Inversion may spark health concerns for students

For many Weber State University students gearing up for winter, it’s time to consider spending more time inside. With the temperatures dropping and the inversion setting in, many asthmatic students, as well as others, are limiting the time they spend outdoors. The inversion is nothing new to Utah residents, but many citizens may not be aware of just how poor the air quality on the Wasatch Front is.

Last year in January, reported that Salt Lake City had the worst air quality in the entire nation. Not only was SLC the worst, but the Top 5 worst cities were all in Northern Utah. This year is promising to be no different, according to the Utah Department of Air Quality website, which states that pollution levels have been low so far, but the coming months are notorious for poor air quality. Some students have expressed concerns about the effects that the inversion can have on their daily activities.

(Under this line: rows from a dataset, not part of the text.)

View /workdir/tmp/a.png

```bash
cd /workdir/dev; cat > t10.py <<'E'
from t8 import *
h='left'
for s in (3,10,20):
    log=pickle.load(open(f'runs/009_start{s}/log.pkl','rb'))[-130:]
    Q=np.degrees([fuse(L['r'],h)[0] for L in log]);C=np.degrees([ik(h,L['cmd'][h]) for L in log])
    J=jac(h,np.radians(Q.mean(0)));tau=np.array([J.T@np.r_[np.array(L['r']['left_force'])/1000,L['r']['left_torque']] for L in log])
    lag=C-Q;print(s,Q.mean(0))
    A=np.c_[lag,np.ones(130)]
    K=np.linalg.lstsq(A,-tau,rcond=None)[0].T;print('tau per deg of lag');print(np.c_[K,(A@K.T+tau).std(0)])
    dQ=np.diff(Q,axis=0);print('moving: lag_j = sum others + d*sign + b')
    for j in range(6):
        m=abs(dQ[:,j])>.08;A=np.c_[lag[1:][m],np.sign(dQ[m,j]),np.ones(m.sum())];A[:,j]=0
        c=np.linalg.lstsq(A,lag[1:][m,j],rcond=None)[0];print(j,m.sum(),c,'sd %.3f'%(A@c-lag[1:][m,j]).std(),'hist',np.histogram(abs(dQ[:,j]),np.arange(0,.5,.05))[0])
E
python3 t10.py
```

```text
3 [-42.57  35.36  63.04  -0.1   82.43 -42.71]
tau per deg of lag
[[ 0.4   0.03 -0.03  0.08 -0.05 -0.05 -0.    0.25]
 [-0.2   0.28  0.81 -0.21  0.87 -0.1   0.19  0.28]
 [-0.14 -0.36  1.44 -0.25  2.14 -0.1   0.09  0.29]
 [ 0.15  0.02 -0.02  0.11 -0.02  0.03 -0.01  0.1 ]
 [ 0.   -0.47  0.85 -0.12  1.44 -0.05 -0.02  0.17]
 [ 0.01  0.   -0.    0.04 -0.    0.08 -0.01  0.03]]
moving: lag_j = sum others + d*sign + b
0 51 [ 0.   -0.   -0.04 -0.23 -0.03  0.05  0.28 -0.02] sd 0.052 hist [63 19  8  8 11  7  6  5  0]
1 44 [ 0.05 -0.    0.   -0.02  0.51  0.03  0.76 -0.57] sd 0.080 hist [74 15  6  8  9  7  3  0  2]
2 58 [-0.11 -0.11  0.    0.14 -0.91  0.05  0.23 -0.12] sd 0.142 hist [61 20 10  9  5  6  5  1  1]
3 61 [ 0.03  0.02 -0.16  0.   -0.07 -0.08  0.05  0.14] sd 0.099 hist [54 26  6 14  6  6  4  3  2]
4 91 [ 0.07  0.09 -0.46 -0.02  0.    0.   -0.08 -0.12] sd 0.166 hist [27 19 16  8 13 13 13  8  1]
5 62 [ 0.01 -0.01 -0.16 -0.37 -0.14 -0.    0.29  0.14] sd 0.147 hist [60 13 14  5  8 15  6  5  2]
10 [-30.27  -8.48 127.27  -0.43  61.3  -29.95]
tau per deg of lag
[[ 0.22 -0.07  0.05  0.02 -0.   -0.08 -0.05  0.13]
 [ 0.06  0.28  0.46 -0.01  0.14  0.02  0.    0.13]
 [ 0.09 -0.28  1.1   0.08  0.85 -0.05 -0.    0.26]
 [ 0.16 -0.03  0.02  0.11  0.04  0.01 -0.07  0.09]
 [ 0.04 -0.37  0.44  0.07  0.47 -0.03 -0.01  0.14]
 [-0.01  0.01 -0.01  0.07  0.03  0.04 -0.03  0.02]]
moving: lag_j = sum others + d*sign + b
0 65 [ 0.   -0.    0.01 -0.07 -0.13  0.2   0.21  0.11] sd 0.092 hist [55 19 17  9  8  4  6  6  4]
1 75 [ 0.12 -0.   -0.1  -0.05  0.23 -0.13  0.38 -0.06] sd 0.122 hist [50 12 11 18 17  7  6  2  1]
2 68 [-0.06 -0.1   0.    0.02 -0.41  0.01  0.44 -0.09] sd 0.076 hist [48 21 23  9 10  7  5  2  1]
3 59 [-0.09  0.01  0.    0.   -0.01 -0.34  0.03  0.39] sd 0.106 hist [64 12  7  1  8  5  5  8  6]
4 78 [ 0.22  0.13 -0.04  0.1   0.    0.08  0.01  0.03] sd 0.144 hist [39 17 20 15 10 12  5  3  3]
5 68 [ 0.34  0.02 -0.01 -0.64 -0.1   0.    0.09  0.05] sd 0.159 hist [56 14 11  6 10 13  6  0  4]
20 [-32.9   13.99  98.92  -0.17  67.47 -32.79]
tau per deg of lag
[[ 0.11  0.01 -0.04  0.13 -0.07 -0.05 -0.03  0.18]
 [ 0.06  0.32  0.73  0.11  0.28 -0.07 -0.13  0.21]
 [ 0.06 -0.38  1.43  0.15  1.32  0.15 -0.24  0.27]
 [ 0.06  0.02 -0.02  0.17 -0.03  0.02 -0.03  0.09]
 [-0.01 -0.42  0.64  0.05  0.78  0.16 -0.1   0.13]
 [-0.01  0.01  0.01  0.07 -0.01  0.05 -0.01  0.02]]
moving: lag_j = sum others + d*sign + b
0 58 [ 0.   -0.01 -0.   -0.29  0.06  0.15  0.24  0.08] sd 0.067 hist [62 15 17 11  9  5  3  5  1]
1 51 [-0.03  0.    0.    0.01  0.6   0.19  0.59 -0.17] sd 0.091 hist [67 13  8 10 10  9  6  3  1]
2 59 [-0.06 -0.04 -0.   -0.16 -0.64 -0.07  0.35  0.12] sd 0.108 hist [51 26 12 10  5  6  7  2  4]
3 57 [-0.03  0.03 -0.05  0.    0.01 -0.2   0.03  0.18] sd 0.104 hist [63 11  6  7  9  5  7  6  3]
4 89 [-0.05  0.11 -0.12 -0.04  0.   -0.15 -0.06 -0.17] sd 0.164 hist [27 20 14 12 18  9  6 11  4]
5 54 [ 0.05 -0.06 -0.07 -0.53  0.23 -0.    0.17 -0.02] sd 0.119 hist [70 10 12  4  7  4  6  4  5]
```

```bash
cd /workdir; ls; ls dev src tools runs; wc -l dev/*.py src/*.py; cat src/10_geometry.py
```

“I know that the inversion deals with the air quality but I’m not quite sure how it works,” said Keiley Bradshaw, a WSU junior. “I am worried about it affecting my breathing though. I am training for a half marathon, and I don’t want the air quality to hold me back.”

According to the EPA, inversions are caused by warm air flowing on top of the cold air in valleys such as the Wasatch Front. The warm air is lighter than the cold air and traps the pollution in the cold front and can only be removed by strong horizontal winds. This means that all of the pollution created by cars, factories, buildings, and homes is stuck in the air instead of being pushed higher into the atmosphere.

“It’s awful having to breathe in all of the crap that is put into the air during the winter,” said Natalie Richey, a WSU sophomore. “I don’t have asthma or anything, so I can’t imagine how those people who do put up with it.”

The Utah DAQ website has many tools that can be used to limit the exposure citizens have to polluted air, as well as guidelines for managing symptoms that can accompany exposure. They have a website in place that updates every hour with the temperature and PM 2.5 levels. PM 2.5 is the term used to measure the amount of particulate matter in the air at any given time.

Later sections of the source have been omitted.